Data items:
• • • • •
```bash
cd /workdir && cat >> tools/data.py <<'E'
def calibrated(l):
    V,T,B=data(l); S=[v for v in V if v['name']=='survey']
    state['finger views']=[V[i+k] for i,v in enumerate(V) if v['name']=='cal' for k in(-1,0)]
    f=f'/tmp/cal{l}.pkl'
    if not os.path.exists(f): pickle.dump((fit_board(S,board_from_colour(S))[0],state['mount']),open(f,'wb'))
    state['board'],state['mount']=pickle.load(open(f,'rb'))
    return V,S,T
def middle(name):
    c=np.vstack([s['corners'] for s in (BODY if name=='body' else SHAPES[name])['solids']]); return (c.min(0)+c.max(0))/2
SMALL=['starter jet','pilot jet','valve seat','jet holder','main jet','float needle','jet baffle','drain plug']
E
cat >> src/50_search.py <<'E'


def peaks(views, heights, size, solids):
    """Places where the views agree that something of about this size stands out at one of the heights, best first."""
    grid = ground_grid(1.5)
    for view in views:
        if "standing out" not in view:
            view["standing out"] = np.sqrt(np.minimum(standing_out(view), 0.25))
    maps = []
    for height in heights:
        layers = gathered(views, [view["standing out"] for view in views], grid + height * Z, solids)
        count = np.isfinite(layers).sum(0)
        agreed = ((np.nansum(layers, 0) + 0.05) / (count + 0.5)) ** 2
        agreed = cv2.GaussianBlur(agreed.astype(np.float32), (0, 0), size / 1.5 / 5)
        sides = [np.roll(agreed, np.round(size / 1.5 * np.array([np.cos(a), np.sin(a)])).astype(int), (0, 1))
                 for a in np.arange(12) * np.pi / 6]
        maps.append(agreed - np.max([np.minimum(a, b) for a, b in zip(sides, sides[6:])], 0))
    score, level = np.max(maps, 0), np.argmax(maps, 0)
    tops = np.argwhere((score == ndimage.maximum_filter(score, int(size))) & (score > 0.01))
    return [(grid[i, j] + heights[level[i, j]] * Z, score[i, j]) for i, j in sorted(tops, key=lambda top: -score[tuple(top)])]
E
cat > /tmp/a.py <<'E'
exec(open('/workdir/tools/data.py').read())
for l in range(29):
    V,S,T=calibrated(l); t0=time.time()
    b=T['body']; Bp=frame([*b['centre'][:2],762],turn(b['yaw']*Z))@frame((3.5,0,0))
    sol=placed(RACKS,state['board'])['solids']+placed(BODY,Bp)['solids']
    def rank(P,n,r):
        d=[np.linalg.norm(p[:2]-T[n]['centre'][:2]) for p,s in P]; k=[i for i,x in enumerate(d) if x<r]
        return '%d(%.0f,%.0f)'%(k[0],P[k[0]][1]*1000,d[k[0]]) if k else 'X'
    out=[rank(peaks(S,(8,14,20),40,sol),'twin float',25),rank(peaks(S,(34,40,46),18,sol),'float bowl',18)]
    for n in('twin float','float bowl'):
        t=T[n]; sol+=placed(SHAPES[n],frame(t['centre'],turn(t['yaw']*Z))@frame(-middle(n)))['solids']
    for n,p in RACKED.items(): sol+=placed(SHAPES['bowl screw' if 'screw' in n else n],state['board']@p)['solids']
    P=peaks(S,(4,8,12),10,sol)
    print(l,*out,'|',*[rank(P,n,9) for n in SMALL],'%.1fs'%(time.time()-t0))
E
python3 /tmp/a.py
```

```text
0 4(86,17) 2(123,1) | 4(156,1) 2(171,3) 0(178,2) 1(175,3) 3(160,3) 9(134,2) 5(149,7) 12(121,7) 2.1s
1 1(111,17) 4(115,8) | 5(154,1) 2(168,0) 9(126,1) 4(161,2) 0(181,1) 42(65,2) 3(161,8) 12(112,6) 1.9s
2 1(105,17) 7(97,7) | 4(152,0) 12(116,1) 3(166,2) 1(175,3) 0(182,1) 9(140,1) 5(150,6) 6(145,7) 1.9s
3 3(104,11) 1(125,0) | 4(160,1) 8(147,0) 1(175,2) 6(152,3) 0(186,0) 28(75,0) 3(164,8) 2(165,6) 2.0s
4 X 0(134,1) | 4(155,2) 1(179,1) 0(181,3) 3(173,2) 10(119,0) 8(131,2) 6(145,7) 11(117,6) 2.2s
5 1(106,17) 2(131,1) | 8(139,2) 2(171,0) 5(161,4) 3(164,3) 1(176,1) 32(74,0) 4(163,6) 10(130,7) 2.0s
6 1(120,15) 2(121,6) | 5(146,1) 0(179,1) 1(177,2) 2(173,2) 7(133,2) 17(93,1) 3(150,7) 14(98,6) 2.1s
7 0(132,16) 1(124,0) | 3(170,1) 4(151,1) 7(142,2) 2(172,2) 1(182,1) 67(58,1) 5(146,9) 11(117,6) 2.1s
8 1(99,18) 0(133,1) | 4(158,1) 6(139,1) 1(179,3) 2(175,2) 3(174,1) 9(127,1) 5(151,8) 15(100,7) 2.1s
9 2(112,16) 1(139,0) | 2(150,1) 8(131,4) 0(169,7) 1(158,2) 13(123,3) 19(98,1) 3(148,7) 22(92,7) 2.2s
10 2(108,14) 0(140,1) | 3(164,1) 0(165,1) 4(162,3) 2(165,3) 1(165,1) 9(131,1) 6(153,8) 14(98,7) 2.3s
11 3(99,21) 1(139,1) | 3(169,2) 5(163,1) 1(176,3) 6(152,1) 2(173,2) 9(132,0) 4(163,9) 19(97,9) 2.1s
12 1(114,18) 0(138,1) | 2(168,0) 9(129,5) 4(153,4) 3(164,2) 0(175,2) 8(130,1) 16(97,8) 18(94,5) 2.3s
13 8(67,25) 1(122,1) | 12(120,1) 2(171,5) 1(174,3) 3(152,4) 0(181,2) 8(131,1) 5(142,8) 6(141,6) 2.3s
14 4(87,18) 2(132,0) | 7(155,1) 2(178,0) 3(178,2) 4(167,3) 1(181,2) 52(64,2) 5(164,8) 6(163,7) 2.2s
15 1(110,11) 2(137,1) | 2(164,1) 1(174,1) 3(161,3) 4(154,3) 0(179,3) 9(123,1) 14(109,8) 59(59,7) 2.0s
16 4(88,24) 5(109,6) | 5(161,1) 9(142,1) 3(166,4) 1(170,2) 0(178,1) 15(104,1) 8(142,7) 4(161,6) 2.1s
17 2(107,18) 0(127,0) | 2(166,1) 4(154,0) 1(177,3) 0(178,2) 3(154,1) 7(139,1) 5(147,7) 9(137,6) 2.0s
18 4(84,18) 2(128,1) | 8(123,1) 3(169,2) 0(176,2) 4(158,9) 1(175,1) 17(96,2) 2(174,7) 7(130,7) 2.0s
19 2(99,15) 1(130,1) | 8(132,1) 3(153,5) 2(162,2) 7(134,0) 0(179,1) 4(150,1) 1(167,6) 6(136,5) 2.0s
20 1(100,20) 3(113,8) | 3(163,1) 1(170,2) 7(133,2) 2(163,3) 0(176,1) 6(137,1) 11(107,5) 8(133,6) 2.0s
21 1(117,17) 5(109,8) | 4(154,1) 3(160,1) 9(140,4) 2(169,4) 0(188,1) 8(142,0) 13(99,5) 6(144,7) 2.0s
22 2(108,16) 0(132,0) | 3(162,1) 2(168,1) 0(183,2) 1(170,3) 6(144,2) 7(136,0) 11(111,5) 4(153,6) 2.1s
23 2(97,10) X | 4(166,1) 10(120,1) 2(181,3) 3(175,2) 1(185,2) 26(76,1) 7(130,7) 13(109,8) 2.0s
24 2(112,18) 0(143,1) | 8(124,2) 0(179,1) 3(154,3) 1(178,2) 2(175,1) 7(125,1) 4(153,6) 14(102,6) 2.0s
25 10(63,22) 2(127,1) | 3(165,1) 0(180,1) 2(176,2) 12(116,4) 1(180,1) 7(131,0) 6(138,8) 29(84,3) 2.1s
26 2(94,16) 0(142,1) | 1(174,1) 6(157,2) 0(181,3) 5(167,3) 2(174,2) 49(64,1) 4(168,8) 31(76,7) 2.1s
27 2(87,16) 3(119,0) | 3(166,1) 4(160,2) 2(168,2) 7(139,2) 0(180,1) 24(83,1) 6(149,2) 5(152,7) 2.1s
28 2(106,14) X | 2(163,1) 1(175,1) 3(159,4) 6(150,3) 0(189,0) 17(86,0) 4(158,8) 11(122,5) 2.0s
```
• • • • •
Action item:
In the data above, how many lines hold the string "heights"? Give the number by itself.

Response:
4